Enquanto o ex-deputado João Caldas, pai do prefeito de Maceió, João Henrique Caldas (PL), o JHC, é uma espécie de “sombra” em áreas estratégicas da administração maceioense, o vice-prefeito Rodrigo Cunha (Podemos) tem que adotar estratégias para exercer suas funções, principalmente como secretário municipal de Infraestrutura, e fortalecer sua posição dentro da gestão municipal.

É nessa condição, de secretário de infraestrutura, que o vice-prefeito tem visitado canteiros de obras na cidade, para conhecer os projetos em andamento e estabelecer os primeiros contatos com diretores de empresas e responsáveis técnicos.

Mas, como é comentado entre os próprios aliados, Rodrigo Cunha tem se deparado com operadores técnicos que, embora atuem na secretaria, estão ligados diretamente ao ex-deputado João Caldas. Esses profissionais seriam uma espécie de subsecretários informais, reforçando a influência do ex-deputado nas decisões estratégicas da gestão.

Foto: Secom Maceió

Os próprios aliados de JHC reclamam que a gestão de Maceió é compartilhada entre o prefeito e seu pai, João Caldas. O ex-deputado mantém aliados estrategicamente posicionados em secretarias com maior capacidade operacional e controle orçamentário.

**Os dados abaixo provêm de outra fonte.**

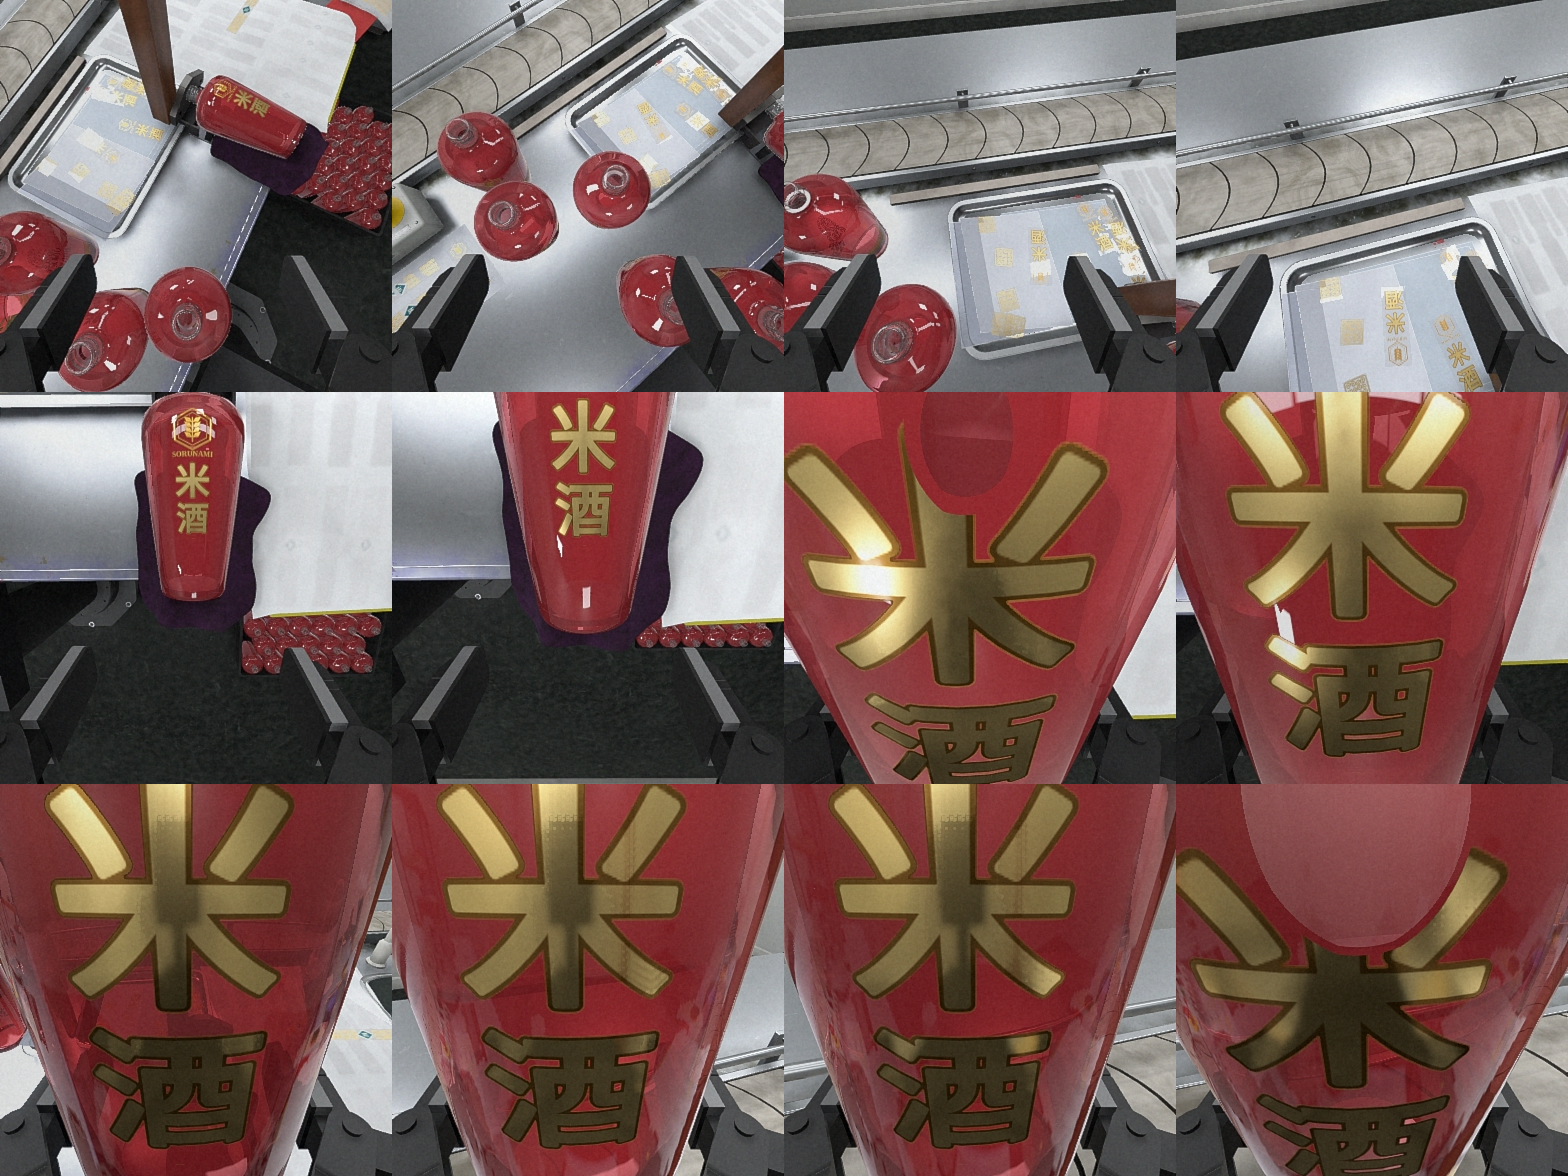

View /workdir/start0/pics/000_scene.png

Os fundos constitucionais, desde o início da administração, têm sido apontados como foco de interesse político, refletindo o peso dessas áreas na articulação de poder dentro da prefeitura.

Diante deste cenário, Rodrigo Cunha enfrenta o desafio de ter autonomia para assumir efetivamente o controle da secretaria para a qual foi nomeado, ou aceitar a influência do pai do prefeito JHC, na gestão municipal. Esse dilema, no entanto, pode se transformar em uma oportunidade de alinhamento, se Cunha decidir compartilhar seus interesses políticos com João Caldas.

O problema é que os técnicos indicados pelo pai do prefeito não têm demonstrado a eficiência esperada nas missões para as quais foram designados. São vários os questionamentos sobre a operacionalidade e a real contribuição dos escolhidos para o desempenho da gestão municipal.

A realidade é que algumas obras estão atrasadas há mais de doze meses, o que reforça as críticas à condução técnica e administrativa desses investimentos.